O the serendipity. One of the lads on
ICB (hi Kevin) spotted that Deveney's in Rathmines were offering a free tasting of American beers last Friday evening. It's not far out of my way and I'm always good for a free thimbleful of Goose Island IPA, so I went along.
But this wasn't an attempt to hock the tried and tested US beers we know and (mostly) love. Instead, we met Miles and Jonathan, two guys from over there who have just set up their own drinks import business, of which beer is a part. Their aim is to undercut the distributors who are using multiple middlemen and routing through importers in the UK, the Netherlands and the like. Instead, they're concentrating solely on Californian products and shipping direct, which knocks nearly a euro off the RRP of each bottle. Up against the conservative tastes of the Irish drinker, a biting recession and a government determined to make life
as difficult as possible for the off-trade, it's a bold move.

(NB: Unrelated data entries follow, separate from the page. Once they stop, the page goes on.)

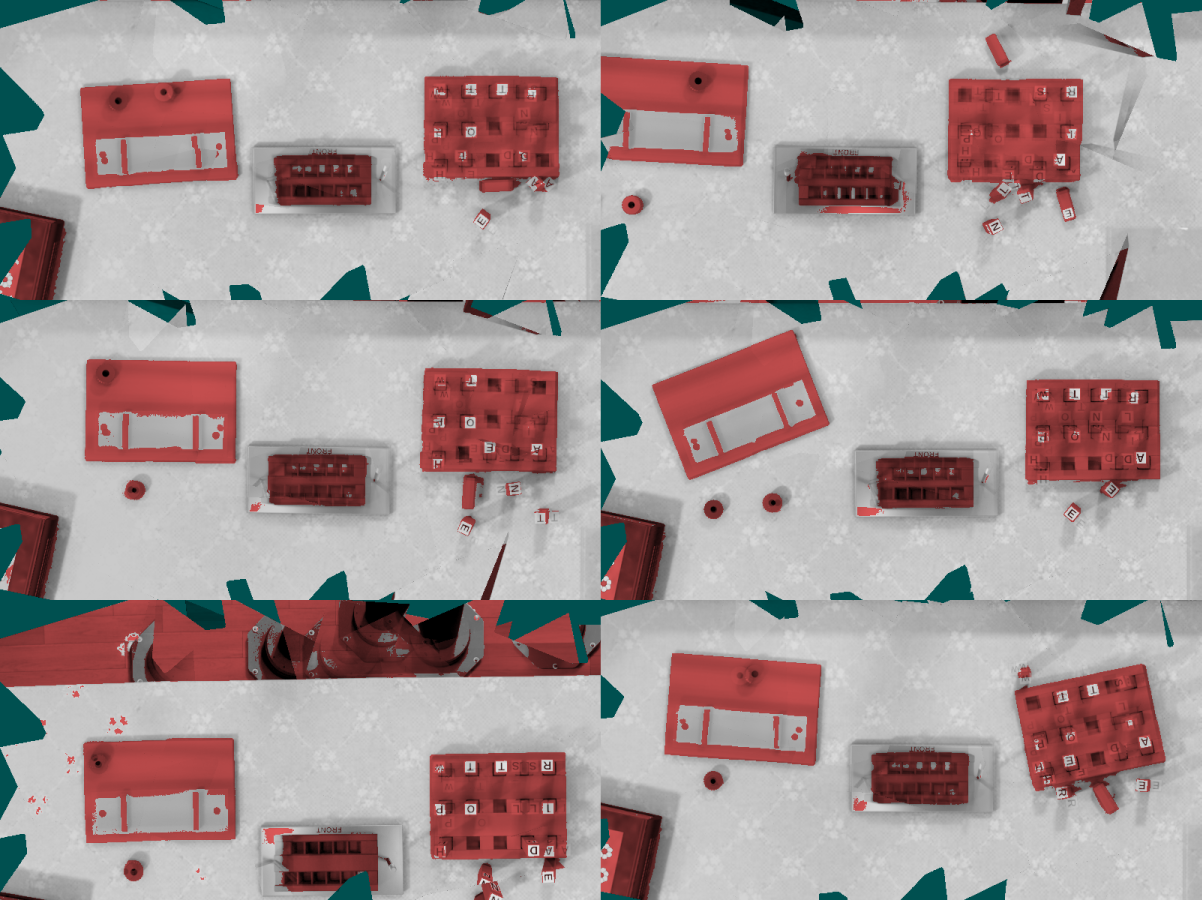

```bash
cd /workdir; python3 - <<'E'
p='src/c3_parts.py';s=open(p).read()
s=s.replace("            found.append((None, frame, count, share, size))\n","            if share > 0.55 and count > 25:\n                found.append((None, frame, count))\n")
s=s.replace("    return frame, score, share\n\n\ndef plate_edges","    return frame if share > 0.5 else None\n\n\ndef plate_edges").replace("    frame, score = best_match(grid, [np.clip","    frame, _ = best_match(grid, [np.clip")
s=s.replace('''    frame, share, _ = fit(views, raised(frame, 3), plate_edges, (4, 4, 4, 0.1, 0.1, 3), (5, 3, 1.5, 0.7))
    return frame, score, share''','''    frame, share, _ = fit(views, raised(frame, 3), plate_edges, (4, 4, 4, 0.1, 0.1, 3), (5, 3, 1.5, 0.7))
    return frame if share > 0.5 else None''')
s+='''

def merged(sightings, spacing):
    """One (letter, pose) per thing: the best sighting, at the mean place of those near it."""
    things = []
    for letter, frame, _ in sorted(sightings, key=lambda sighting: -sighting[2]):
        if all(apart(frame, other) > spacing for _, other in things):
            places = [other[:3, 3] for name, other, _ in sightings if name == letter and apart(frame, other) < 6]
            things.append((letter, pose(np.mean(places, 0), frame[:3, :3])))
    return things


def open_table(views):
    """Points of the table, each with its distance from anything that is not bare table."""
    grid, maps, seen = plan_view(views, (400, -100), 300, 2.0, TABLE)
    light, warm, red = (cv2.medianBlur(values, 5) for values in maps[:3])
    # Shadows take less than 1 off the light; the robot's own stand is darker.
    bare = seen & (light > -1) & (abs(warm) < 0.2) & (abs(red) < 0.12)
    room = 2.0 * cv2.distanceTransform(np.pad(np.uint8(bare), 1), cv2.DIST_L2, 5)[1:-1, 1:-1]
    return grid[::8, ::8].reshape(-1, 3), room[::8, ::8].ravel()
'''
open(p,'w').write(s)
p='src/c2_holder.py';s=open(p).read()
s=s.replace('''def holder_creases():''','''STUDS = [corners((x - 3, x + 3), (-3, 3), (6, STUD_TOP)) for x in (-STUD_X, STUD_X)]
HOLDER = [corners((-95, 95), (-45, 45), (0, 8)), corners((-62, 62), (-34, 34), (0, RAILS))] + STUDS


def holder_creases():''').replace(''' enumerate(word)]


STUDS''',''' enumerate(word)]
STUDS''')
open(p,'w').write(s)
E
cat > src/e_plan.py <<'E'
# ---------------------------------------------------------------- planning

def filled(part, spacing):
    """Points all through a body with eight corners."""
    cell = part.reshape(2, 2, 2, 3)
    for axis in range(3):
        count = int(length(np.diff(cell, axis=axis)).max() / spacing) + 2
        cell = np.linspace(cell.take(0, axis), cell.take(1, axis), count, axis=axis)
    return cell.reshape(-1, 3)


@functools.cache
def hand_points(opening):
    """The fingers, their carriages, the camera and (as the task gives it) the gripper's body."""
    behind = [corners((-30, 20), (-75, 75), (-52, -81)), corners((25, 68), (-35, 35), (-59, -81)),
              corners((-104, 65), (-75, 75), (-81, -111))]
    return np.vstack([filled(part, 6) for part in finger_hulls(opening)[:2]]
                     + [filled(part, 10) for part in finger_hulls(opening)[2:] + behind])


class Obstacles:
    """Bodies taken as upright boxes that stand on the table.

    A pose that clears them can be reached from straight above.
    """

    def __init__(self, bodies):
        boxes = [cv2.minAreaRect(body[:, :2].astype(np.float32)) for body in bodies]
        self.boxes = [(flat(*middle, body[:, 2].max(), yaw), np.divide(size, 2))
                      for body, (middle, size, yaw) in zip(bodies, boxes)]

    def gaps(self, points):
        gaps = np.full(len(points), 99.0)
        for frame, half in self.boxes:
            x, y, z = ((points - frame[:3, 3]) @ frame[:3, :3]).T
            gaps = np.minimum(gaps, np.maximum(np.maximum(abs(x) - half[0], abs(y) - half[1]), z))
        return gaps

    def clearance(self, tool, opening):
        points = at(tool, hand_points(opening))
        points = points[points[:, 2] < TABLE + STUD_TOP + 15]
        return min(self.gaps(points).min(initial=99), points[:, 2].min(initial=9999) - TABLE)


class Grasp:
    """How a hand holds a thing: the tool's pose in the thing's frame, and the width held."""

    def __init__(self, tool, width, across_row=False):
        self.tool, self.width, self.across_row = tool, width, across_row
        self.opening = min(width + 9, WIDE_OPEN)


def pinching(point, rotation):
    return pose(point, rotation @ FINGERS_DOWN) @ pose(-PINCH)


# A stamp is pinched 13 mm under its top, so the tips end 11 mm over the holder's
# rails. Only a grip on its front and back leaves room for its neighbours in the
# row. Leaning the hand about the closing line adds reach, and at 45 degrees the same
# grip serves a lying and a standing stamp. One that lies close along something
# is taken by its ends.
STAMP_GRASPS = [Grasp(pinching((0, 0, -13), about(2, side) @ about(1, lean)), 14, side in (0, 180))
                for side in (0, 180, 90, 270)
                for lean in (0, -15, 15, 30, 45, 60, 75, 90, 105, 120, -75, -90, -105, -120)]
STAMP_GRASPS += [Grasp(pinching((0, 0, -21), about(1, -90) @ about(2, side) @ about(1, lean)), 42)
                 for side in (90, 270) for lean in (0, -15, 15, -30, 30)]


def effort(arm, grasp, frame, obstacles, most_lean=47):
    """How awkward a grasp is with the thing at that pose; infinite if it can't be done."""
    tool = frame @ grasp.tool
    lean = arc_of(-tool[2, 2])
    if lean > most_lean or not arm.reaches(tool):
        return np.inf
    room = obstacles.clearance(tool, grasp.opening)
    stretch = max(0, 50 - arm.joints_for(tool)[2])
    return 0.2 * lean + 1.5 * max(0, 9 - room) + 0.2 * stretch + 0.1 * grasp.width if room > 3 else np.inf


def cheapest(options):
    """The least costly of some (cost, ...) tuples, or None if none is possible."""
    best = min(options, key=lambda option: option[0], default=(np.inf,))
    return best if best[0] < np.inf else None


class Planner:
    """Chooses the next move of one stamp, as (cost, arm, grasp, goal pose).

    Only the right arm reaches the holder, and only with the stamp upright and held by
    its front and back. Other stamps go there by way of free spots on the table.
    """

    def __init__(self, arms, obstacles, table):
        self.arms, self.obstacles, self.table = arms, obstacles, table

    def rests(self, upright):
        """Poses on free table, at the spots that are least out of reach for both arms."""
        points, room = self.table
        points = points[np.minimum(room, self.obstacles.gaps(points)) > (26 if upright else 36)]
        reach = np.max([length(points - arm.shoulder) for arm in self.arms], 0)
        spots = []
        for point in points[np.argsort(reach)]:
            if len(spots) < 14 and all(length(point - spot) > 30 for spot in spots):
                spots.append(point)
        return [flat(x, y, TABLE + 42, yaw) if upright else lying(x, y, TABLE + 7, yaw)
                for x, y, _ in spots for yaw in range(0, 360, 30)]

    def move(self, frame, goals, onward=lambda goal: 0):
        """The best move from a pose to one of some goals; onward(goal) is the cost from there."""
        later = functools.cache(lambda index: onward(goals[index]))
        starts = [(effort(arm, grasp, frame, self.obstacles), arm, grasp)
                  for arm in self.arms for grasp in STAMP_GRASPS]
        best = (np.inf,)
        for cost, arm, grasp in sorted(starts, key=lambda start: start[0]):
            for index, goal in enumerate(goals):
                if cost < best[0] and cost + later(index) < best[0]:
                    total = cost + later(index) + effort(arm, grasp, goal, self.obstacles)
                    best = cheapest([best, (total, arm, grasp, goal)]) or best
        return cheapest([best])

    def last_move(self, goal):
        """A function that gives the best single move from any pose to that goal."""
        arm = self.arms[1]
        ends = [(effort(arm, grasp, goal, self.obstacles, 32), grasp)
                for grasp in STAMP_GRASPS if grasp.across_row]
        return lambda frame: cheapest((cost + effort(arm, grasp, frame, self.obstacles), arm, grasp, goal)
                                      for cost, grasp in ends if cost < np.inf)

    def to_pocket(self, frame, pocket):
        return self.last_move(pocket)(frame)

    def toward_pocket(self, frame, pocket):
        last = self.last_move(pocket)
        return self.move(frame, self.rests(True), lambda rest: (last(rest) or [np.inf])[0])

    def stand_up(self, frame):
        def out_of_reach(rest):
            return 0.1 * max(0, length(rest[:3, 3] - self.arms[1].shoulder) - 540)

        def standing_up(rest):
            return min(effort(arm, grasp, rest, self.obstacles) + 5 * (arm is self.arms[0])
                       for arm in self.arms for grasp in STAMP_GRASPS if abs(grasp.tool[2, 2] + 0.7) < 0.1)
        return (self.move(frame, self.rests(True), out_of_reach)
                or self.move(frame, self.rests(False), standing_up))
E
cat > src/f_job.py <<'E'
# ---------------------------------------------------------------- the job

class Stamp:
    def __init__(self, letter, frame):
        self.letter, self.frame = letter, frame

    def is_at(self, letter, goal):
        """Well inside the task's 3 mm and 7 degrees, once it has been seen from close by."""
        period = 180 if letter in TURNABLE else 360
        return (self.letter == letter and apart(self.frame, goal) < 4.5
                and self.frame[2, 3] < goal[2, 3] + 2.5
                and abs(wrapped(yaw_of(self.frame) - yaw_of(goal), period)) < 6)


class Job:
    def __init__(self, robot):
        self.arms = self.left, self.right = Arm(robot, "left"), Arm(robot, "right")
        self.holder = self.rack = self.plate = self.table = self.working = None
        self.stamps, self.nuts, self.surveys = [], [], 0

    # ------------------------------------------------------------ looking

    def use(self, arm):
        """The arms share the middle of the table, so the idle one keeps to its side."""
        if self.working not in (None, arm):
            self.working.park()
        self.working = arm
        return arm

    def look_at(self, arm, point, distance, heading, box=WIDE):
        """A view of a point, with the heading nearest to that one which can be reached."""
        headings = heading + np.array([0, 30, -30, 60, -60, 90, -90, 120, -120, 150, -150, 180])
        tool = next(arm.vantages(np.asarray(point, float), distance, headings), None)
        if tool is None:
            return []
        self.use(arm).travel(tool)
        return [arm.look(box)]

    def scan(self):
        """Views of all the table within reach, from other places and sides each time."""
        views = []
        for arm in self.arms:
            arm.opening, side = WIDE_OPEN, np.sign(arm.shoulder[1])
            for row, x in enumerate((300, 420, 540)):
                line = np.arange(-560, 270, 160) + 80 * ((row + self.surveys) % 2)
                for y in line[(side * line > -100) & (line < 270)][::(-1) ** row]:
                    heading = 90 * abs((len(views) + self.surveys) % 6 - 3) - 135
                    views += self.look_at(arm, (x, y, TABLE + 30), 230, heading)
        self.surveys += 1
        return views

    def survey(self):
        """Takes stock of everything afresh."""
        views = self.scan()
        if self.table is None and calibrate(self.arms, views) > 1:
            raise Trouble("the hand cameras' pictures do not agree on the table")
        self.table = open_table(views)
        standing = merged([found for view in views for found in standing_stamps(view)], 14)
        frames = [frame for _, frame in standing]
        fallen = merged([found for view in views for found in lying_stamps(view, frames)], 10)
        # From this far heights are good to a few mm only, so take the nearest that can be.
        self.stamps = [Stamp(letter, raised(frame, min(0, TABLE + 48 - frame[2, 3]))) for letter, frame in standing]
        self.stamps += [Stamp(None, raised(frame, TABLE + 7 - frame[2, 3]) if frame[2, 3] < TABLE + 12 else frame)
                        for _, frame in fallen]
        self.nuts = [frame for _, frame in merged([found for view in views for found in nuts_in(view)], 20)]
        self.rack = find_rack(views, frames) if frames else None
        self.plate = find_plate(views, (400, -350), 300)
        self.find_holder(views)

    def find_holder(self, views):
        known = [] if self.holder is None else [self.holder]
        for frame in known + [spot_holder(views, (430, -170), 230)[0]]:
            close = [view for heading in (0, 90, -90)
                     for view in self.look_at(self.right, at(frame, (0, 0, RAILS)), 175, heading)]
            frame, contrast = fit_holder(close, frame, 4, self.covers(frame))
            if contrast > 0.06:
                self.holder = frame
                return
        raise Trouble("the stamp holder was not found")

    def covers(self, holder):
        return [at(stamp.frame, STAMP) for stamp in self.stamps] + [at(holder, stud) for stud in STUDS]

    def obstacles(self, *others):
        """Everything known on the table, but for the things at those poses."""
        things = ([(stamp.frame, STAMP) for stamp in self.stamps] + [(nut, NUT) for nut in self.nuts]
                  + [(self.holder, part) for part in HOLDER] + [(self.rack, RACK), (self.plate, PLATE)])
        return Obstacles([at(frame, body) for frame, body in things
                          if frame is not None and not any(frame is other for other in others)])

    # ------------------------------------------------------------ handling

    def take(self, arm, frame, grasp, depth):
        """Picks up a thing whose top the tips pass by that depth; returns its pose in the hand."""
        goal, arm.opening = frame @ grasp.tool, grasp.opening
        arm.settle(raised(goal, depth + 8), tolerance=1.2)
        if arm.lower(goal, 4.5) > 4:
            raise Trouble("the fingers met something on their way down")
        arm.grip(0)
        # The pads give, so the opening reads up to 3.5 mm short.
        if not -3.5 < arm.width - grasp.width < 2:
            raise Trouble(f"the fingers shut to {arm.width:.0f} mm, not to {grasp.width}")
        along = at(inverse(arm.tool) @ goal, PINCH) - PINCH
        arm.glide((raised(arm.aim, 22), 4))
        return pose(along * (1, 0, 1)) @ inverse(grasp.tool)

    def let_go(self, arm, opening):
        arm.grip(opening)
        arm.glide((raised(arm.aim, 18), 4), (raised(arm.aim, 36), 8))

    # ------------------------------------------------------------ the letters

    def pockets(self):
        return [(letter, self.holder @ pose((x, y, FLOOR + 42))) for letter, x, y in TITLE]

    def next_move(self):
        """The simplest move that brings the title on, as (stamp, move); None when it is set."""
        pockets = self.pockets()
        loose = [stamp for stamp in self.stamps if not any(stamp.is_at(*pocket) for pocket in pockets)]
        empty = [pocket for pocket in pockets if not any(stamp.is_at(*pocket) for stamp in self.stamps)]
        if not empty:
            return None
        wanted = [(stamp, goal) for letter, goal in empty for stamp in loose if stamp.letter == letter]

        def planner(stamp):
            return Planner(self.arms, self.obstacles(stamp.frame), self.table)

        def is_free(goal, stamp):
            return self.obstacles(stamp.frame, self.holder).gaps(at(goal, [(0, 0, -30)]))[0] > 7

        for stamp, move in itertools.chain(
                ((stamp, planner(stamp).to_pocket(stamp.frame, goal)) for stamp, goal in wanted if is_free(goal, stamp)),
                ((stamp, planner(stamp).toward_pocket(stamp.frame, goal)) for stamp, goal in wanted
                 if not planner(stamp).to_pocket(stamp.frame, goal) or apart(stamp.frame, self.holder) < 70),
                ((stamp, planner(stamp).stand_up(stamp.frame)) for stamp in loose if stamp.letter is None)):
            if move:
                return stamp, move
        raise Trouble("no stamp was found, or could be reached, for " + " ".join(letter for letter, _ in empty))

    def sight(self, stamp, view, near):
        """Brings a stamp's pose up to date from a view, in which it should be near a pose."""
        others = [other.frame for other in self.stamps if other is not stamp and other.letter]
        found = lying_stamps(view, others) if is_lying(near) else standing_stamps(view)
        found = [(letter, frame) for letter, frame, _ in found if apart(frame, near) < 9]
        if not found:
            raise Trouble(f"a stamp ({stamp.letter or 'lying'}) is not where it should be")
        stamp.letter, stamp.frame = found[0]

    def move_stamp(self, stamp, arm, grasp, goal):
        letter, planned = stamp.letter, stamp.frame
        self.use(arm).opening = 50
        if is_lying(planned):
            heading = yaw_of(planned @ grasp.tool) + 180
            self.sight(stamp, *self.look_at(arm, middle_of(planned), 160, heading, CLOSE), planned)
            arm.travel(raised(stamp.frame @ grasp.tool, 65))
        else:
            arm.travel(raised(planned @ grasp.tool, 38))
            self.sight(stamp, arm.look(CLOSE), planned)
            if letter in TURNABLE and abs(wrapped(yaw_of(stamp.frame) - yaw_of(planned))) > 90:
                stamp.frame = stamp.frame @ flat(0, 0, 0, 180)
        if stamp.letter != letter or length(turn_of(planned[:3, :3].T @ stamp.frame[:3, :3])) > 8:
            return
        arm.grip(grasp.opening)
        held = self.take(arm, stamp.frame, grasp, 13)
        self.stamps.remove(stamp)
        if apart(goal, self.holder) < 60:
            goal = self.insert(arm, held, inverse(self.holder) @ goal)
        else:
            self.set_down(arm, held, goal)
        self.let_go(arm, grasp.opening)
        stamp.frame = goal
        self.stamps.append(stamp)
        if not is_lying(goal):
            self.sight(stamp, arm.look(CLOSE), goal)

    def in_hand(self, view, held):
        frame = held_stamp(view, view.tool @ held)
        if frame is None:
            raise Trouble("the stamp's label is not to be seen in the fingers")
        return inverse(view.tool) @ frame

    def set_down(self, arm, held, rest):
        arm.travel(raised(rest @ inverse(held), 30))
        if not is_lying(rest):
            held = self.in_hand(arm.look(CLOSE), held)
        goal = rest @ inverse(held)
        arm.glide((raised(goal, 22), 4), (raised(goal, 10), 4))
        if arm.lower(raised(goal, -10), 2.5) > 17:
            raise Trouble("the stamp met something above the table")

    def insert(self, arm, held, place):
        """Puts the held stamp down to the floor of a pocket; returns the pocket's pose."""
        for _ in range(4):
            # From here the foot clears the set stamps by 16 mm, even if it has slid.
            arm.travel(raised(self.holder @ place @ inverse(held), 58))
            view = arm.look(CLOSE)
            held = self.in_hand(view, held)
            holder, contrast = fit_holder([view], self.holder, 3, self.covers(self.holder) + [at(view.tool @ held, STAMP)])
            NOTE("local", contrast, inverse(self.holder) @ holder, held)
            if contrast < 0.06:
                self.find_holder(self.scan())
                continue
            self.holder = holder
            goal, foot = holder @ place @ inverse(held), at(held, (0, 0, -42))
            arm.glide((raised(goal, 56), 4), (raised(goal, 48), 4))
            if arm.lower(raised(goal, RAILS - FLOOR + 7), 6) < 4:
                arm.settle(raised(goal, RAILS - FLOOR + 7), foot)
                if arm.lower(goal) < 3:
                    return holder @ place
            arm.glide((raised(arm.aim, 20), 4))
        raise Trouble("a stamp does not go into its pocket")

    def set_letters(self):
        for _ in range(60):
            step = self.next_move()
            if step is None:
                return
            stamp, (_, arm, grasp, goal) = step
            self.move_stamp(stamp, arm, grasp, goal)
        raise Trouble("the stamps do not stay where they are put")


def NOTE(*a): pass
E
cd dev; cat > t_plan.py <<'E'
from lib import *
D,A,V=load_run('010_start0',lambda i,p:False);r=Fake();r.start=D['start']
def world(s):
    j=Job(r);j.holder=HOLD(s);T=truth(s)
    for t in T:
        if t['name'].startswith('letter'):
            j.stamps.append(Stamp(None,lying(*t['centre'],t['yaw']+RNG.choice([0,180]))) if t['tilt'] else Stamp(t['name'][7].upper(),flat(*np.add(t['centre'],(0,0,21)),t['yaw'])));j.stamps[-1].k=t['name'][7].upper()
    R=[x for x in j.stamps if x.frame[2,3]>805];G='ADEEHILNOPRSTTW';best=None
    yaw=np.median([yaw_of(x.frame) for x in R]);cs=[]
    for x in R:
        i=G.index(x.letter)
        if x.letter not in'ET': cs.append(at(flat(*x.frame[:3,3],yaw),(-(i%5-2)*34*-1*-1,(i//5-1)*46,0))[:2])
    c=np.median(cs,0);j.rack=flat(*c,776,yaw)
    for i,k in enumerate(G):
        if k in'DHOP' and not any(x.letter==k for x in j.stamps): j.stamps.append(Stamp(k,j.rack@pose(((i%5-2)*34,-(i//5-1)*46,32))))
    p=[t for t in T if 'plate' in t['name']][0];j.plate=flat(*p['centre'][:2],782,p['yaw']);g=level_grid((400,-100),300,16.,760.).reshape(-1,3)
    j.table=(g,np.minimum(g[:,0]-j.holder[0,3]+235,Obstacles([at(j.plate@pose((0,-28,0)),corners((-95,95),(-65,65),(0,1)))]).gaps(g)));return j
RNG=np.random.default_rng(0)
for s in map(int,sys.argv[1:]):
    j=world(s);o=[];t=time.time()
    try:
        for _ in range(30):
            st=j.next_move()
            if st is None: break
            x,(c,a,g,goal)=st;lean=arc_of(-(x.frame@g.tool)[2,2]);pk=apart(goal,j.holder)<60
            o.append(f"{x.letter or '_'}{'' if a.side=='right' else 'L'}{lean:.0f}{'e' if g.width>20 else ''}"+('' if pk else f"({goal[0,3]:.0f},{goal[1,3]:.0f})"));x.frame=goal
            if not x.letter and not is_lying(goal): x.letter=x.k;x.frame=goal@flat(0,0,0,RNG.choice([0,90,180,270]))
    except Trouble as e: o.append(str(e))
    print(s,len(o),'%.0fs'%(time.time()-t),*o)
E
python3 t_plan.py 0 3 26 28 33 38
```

The pilot offerings are seven Californian microbrews: four from Gordon Biersch of San Jose, and three by San Francisco's Speakeasy. After sampling them all we moved on to the ciders and meads, but you'll need to go to someone else's blog to find out about them, though I will note that the meads are, as far as I know, the first and only real meads to be available commerically in this country.
Gordon Biersch specialises in styles from Germany and environs. We started with their supposedly Czech-like
Pilsner. It's a lovely golden hue with a good malty nose, smelling much stronger than the 5.3% ABV the website says it is (no strength is given on the label of most of these -- naughty). The first sip delivers a slight apple and butterscotch flavour, almost reminiscent of a dry cider. It settles down after that into a decent and workmanlike pale lager, though not really possessed of enough flavour to pass as Czech, in my opinion.
Raising the strength quotient we come to the 7% ABV
Blonde Bock. I expected that if this is true to style then I wouldn't like it. It is and I didn't. Sugary nose, sugary taste, syrupy texture. Blech. Not for me, but if you like horrible German bocks then this is right up your
straße.
I was similarly wary of the
Märzen, having been previously bitten by the sickly monstrosities of Samuel Adams
Octoberfest and
Winter Lager. This dark gold fellow was rather better, though. Still sweet, but with a tasty and warming fresh bread character and a solid chewy body. Not mind-blowing, but decent, and pretty much the only märzen on the market.
Best of the lot, however, is the
Hefeweizen. I haven't complained about the Yanks putting European-style beer into kiddie-sized bottles in
ages, but this one deserves it. It doesn't really taste like any actual German weiss I know -- it's much sweeter, with the emphasis on the bubblegum-and-bananas end of the flavour scale, and rather thinner than I'd have liked, but it's still a tasty drop and enjoyably chuggable. But I just don't get that proper quaffing sensation without at least a half litre in front of me.
The other three beers are much more what one would expect from the western US. The marketing literature didn't say what variety of citrus American hops were being used, but they're being used all right. Staggeringly, Speakeasy's
Big Daddy IPA, the last one I tried,
isn't the massive IBU-fest I was expecting. It's a beautiful pale amber hue and gives off surprisingly subtle fragrant hoppy aromas. The foretaste is quite strong and sweet, from the Munich malt providing 6.5% ABV, but despite the dry hopping I get very little by way of bitter flavours at the end. Having felt the bitterness building in the other two beers, I was secretly relieved that this one let me off lightly. Though I can't help but wonder what the souped-up double version of it is like.
Slightly down the alcohol scale, at 6.1% ABV,
Prohibition amber ale is well up the flavour scale in comparison to Big Daddy. The nose provides a lovely, oily, resinous overture, but surprisingly, once again, it's malt at the forefront. The slightly dark, toffee-and-marzipan notes are topped up with a quite gorgeous sharp orange-grapefruit bite, and the resulting exquisitely balanced flavour just runs and runs. I have a feeling this is going to be one of my regular beers for the next while.
Finishing on a lighter note, there's
Untouchable: named, I assume, for the fact that it has a superb aroma of citrus hops but loses its way somewhat once it's past the lips. The distinct west-coast hops bitterness is there all right, as is the toffee malt base, but they are shadows of the same thing in Prohibition. In the unlikely event that Prohibition doesn't do it for you, then here's a lighter, friendlier
blander alternative that's still well-made and tasty.
So that's it from this strange and exciting new shipment. I've nothing further to add except to wish the boys luck in their ballsy attempt to make money out of Ireland's beer drinkers by selling them quality product. I won't say it can't be done -- of course it can -- but it's not going to be easy. I've heard already that the management of one of Dublin's well-reputed beer off licences has tried the beers, liked them, but won't stock them. Up against that, what do you do?